The original goals of the proposal were to apply medicinal chemistry to generate more potent and drug-like analogs of small molecules that stimulate differentiation of cardiomyocytes from embryonic stem cells (ESCs) and potentially other progenitor cell types found in adult human heart. During the grant period, we over-achieved each Aim and provided large numbers of drug-like small molecules for cardiomyocyte differentiation studies. In addition, other related information was gained that has considerably expanded our understanding related to developing regenerative medicines.

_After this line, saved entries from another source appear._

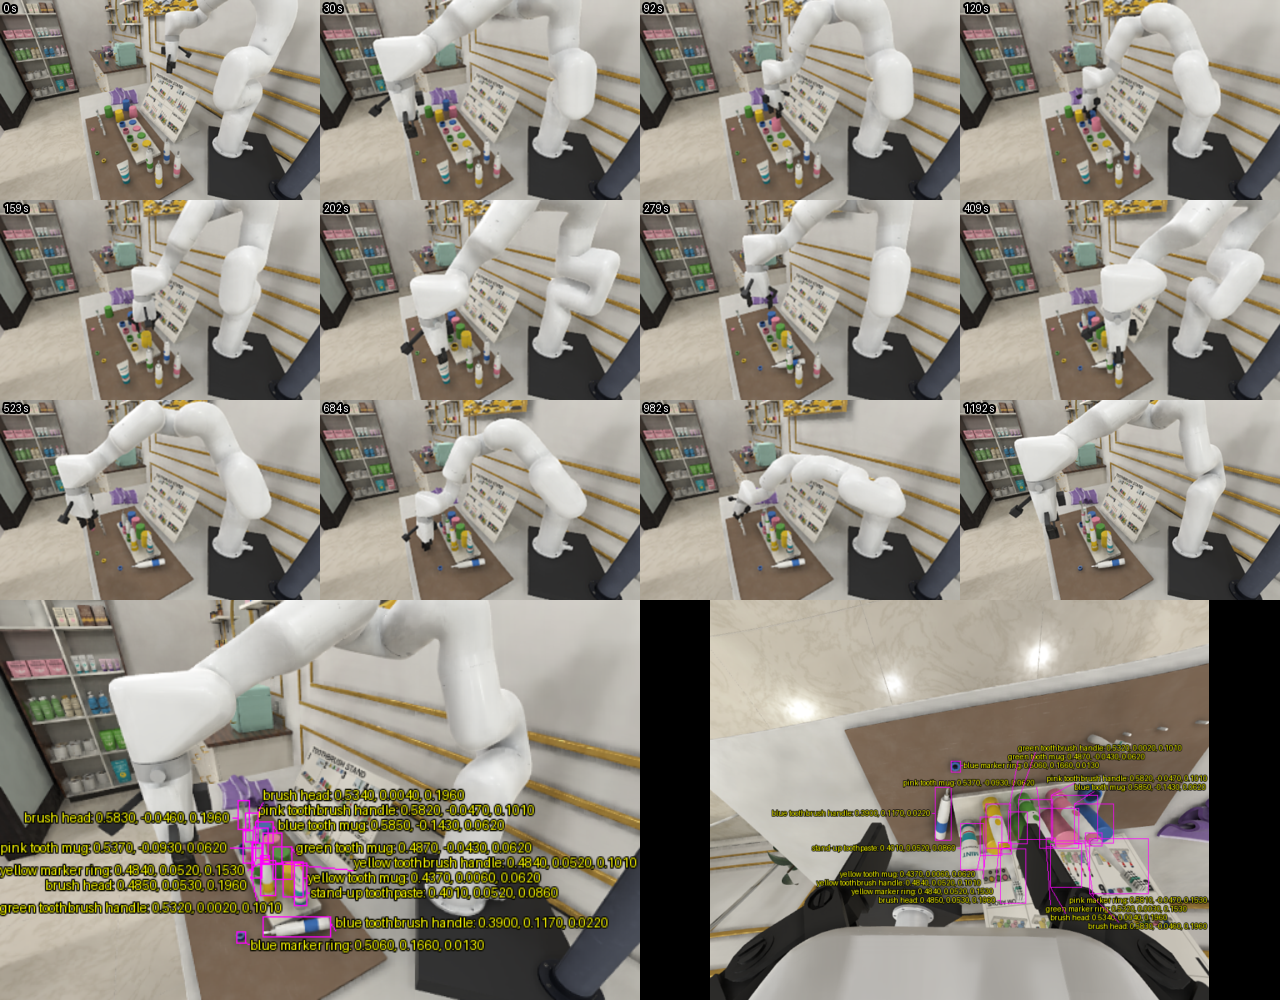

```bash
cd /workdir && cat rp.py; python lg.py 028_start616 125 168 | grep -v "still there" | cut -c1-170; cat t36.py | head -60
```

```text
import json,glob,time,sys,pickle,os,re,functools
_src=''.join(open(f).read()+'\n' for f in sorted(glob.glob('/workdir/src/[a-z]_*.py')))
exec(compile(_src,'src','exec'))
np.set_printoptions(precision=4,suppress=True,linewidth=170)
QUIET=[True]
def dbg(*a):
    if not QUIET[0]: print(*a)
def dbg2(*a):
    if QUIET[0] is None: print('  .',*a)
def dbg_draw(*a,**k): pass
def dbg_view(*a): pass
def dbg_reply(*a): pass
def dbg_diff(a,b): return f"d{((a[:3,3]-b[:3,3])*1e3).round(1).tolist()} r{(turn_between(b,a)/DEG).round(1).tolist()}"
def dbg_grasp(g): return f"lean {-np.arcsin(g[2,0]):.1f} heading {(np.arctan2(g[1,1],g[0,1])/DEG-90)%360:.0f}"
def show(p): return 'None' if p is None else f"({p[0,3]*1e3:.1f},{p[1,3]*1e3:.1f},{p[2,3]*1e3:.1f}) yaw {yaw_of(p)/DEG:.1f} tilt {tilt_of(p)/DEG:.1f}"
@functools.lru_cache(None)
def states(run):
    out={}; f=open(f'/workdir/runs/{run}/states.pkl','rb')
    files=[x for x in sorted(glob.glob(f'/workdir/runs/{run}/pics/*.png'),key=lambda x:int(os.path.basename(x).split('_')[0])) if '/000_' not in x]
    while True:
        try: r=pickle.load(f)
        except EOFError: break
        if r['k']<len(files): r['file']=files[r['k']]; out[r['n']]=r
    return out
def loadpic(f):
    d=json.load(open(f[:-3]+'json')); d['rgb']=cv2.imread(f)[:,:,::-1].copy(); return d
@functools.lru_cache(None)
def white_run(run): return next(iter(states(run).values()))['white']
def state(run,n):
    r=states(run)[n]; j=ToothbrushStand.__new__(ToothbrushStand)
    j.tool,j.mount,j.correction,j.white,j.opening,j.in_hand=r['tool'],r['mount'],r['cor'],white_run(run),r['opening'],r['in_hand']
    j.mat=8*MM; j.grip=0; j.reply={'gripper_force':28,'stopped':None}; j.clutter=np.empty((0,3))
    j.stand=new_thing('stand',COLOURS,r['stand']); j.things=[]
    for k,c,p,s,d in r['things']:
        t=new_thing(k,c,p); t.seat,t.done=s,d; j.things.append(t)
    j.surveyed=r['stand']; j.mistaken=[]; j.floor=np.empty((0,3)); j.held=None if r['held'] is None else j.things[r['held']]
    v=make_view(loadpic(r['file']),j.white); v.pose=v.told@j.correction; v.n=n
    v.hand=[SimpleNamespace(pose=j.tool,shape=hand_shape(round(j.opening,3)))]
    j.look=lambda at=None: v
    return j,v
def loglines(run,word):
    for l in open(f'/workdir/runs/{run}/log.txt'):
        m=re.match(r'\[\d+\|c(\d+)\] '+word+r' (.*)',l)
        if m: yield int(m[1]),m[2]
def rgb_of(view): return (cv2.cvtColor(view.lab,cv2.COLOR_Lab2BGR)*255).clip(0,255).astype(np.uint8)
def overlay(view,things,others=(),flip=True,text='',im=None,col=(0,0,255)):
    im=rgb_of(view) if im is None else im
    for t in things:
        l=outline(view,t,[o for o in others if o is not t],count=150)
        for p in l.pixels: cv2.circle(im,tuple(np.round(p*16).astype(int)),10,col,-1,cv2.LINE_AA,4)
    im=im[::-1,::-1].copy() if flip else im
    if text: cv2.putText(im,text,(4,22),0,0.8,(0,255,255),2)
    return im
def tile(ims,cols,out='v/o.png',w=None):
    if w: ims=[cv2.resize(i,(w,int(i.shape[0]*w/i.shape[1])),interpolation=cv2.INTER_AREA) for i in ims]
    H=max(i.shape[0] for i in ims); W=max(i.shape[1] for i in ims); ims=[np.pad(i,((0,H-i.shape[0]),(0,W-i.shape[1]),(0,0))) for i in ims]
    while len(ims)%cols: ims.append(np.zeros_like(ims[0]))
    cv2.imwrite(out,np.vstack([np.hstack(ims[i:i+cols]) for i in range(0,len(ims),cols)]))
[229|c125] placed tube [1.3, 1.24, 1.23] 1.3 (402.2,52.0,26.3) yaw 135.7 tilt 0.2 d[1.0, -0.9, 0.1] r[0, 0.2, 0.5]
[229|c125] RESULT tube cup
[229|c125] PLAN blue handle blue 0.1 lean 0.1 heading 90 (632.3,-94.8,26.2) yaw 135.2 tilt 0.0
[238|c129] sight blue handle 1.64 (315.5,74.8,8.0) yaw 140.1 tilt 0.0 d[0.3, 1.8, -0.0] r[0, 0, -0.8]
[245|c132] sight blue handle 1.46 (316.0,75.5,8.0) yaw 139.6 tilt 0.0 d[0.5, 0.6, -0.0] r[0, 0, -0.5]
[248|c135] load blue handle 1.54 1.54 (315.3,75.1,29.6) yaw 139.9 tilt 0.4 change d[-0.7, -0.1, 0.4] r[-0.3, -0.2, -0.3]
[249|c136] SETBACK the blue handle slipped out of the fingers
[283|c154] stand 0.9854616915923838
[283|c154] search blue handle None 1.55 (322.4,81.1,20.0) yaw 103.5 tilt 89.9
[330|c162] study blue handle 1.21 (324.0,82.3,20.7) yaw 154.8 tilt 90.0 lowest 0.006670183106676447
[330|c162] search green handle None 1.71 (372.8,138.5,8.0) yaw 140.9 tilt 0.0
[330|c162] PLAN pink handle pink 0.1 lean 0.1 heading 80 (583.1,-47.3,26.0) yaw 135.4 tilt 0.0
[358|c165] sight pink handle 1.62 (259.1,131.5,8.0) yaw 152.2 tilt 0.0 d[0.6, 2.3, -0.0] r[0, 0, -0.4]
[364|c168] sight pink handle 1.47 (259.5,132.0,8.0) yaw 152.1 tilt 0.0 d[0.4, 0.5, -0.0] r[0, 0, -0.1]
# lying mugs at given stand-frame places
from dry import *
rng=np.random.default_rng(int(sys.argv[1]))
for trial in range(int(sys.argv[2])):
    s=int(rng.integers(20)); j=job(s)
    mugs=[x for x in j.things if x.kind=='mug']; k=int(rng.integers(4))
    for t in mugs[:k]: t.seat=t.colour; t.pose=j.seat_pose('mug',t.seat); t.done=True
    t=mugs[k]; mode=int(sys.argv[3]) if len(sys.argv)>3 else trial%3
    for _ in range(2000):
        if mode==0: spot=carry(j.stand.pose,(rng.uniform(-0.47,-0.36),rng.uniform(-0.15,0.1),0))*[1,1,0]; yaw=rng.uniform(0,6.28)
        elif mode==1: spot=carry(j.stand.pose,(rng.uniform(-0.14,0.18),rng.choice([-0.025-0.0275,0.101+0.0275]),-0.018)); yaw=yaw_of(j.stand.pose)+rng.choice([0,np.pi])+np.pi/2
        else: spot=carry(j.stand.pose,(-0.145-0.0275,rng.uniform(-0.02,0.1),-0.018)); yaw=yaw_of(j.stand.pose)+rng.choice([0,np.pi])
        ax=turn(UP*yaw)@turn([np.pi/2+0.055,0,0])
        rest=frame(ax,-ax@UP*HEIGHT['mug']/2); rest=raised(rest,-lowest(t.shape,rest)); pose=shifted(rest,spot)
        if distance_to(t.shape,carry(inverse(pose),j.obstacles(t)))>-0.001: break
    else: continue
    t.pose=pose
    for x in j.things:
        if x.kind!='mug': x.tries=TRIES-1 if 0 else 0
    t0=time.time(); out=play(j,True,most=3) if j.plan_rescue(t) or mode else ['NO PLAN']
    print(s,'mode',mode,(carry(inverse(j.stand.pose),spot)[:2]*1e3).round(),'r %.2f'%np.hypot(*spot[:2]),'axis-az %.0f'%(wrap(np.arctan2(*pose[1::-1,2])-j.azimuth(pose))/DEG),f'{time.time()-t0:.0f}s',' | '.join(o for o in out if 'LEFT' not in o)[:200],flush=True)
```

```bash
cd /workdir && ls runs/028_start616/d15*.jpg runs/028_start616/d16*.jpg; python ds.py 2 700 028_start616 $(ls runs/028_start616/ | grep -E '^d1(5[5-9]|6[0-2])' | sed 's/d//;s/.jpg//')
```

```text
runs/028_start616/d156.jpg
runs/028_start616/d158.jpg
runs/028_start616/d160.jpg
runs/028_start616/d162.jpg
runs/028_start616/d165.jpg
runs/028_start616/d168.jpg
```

1. Synthetic Chemistry: From an initial screen of thousands of compounds, six ‘hits’ were identified. Almost 1400 compounds were synthesized as analogs of these “hits” with the goal of generating more effective novel compounds as possible therapeutics for heart disease.
2. Assay development and screening: Novel synthetic chemical analogs were studied in cell-based assays to evaluate potency of stimulating cardiac cell development relative to the starting ‘hit’ compounds. The biological data contributed to structure activity relationship (SAR) studies, and provided valuable information about parts of the molecules important for cardiomyocyte stem cell differentiation and for other important pharmaceutical properties. The iterative feedback from the biological testing helped to guide the next generation design of new and ever more effective compounds.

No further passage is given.